JupyterLab in the Max Planck Society

Very Short Introduction into JupyterLab

JupyterLab is an open source web application that allows you to create, work and share documents for live code, equations, visualisations and narrative text.

JupyterLab is easy-to-use platform for data analyses in a web browser. A Jupyter document is a .json document with a versioned schema consisting of a list of input and output cells and markdown text. The name Jupyter refers to the three programming languages Julia, Python and R. The file name extension is .ipynb.

JupyterLab enables you as researcher to work with documents and activities such as Jupyter notebooks, text editors, terminals and custom components in a flexible, integrated and extensible way. However, one of the advantages of JupyterLab is that it is easy to use. And it does not need to be installed, which is very practical in teaching.

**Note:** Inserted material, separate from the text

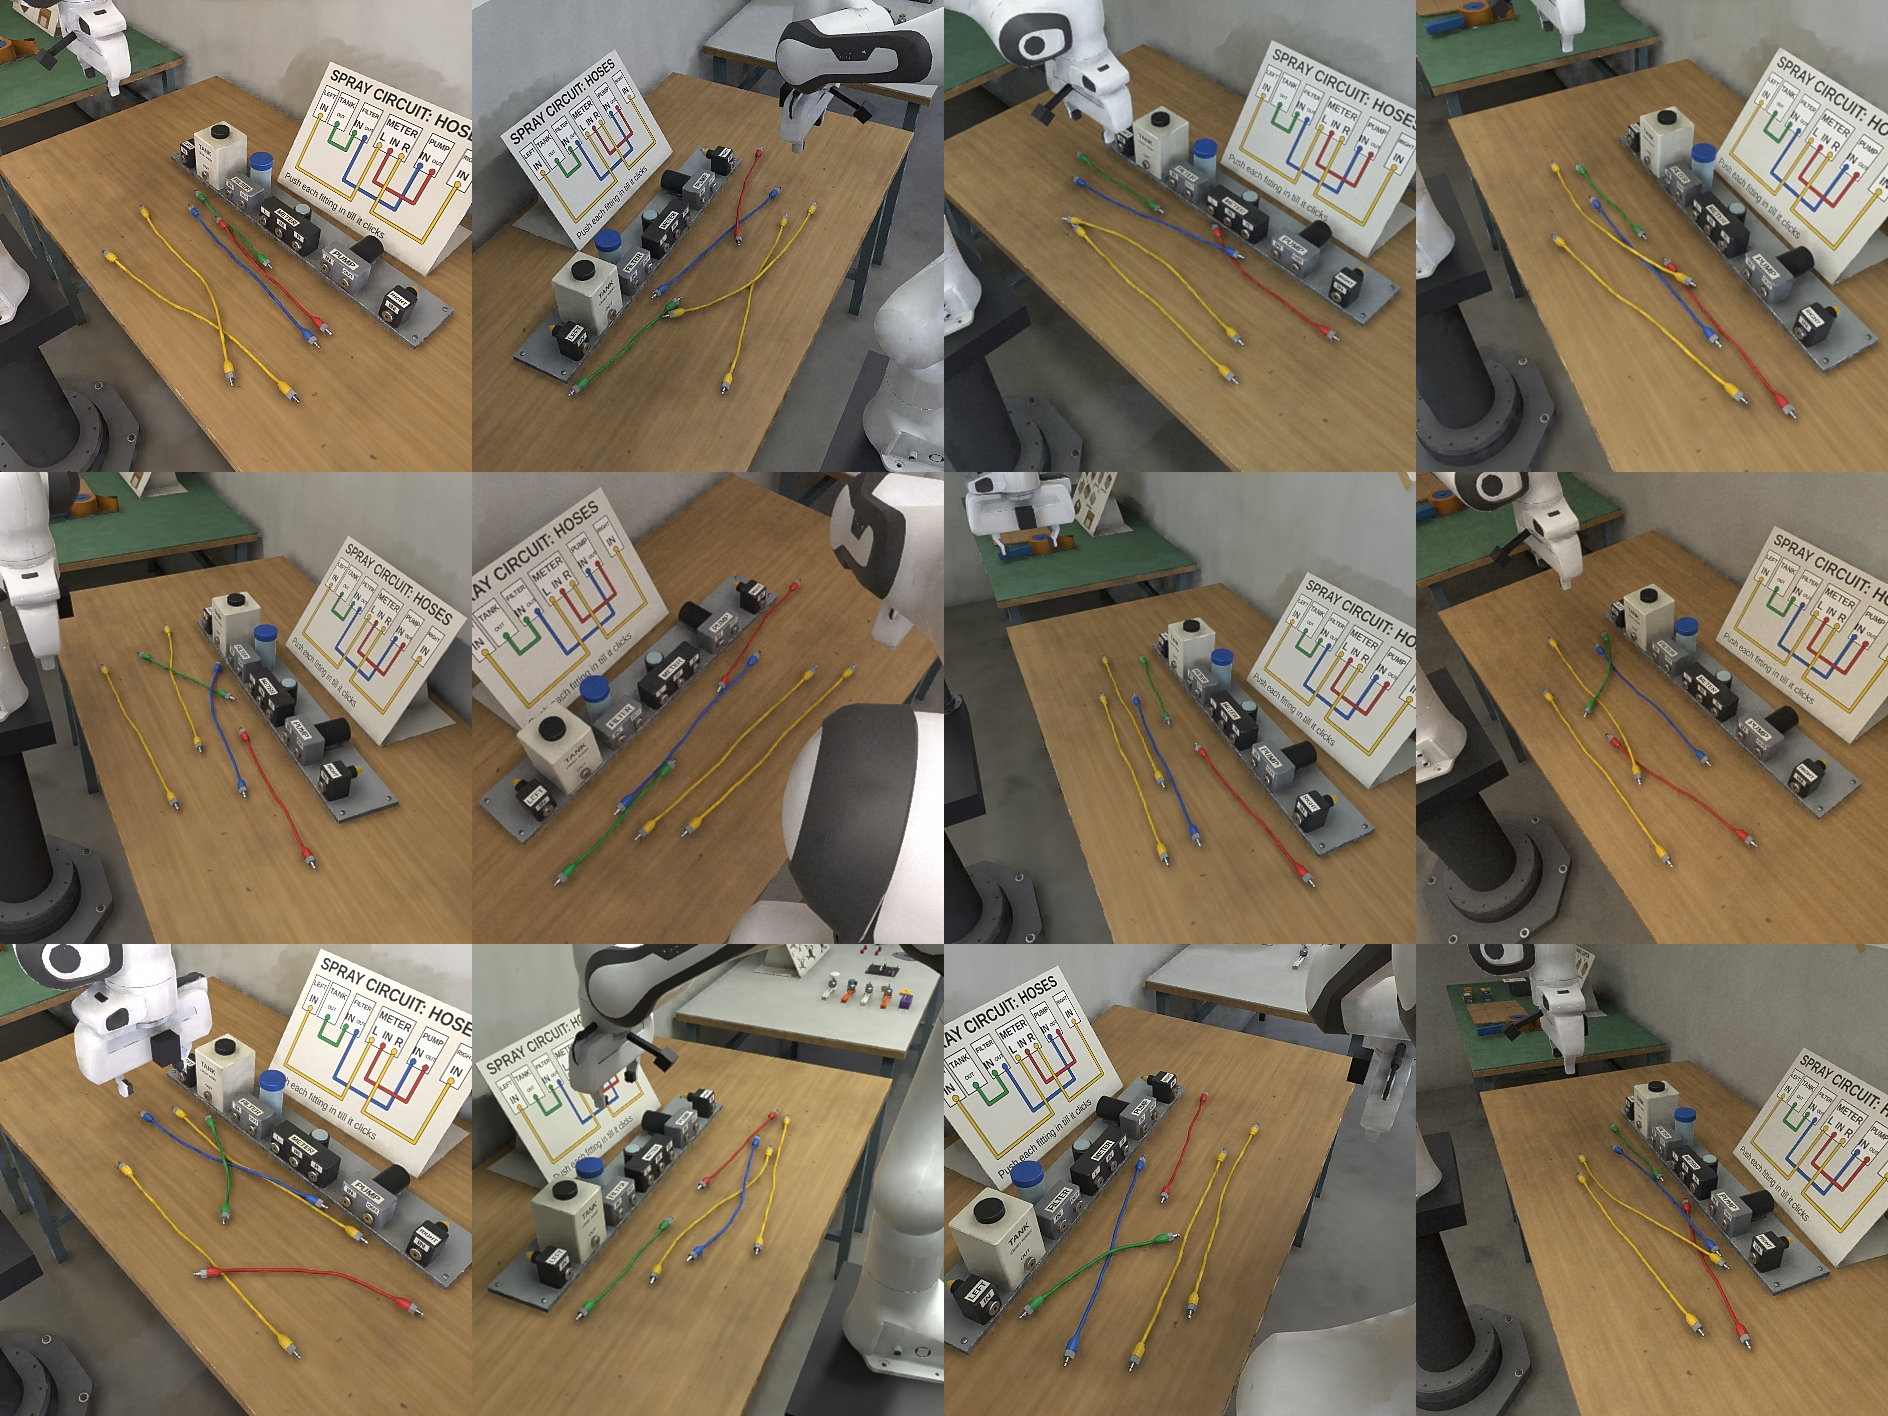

Another advantage in JupyterLab are the different scientific extensions for various applications, which are available by the community. This points out, that JupyterLab is designed to be expandable and customisable in once. The JupyterLab documentation can help by starting with JupyterLab. It has also become a popular tool for learning the Python programming language; a good example of this can be a tutorial by Software Carpentries.

JupyterLabs in the Max Planck Society

The GWDG offers JupyterLab to all MPG employees via https://jupyter-cloud.gwdg.de. The service can be accessed immediately with your own MPG ID. JupyterLab can also be operated on the Scientific Computer Cluster of the GWDG, if larger computing resources are needed.

The MPCDF is providing Jupyter Notebook as a Service (JNAAS) in their HPC clusters. And the MPCDF is also offering as a Binder service for JupyterLab. With Binder a Jupyter notebook can be launched via a URL of the MPCDF GitLab repository. This is very useful if you have a lot of notebooks etc. and want to share, work, or document them.

The DKRZ is also offering a JupyterLab Service with https://jupyterhub.dkrz.de. However, this is limited to MPG researcher, which are part of a DKRZ project. Nevertheless, other JupyterLabs from commercial providers are available. However, we recommend the use of MPG-internal services. Especially as the export and import of Jupyter Notebooks and thus the adaptation, transfer to extern, archiving etc. is easy to handle.

Stay Updated

A Rocket.Chat channel by the GWDG about JupyterLab can be helpful to get even more information and the current trends. The JupyterLab community itself is organised via the Jupyter website.

Some Examples

There are many examples of the use of JupyterLab within the Max Planck Society. It would be presumptuous to try to list them all and even try to keep this up to date. Here are some selected examples within the Max Planck Society to get a first impression of the diversity of JupyterLabs:

JupyterLab is often used for teaching and trainings. One example of this can be the GWDG Course “Data Evaluation with Python: Tools and Good Practice” (https://gitlab.gwdg.de/jupyter-course/jupyter-course) by Nils Lüttschwager March 2021. The course material for learning the Python code is documented via GWDG GitLab with a MIT License and repository is available for reuse.

Similarly, JupyterLab was, for example, the technical basis of a data tutorial on visualisation at the 4th FDM workshop by MPDL. The visualisation of Covid19 data are documented here and are available via MyBinder within a JupyterLab.

Similarly, JupyterLab can be seen in the context of the reproducibility of science. A notable paper with MPG participation on “Using Jupyter for Reproducible Scientific Workflows” (https://doi.org/10.1109/MCSE.2021.3052101).

A concrete example of reproducibility would be a dataset publication such as “Network Visualisation of two Drafts (1923 and 1936) of the Chinese Constitution” (https://zenodo.org/record/3699154) by the research from the Max Planck Institute for Legal History and Legal Theory. JupyterLab was thereby used to bring together data and code to create the visualizations.

The same applies to software code, for example. For example, pyrion could be mentioned as an integrated development environment from Max Planck Institute for Iron Research. It is a python based tool kit for the computational materials sciences, where JupyterLab delivers Interactive simulation protocols.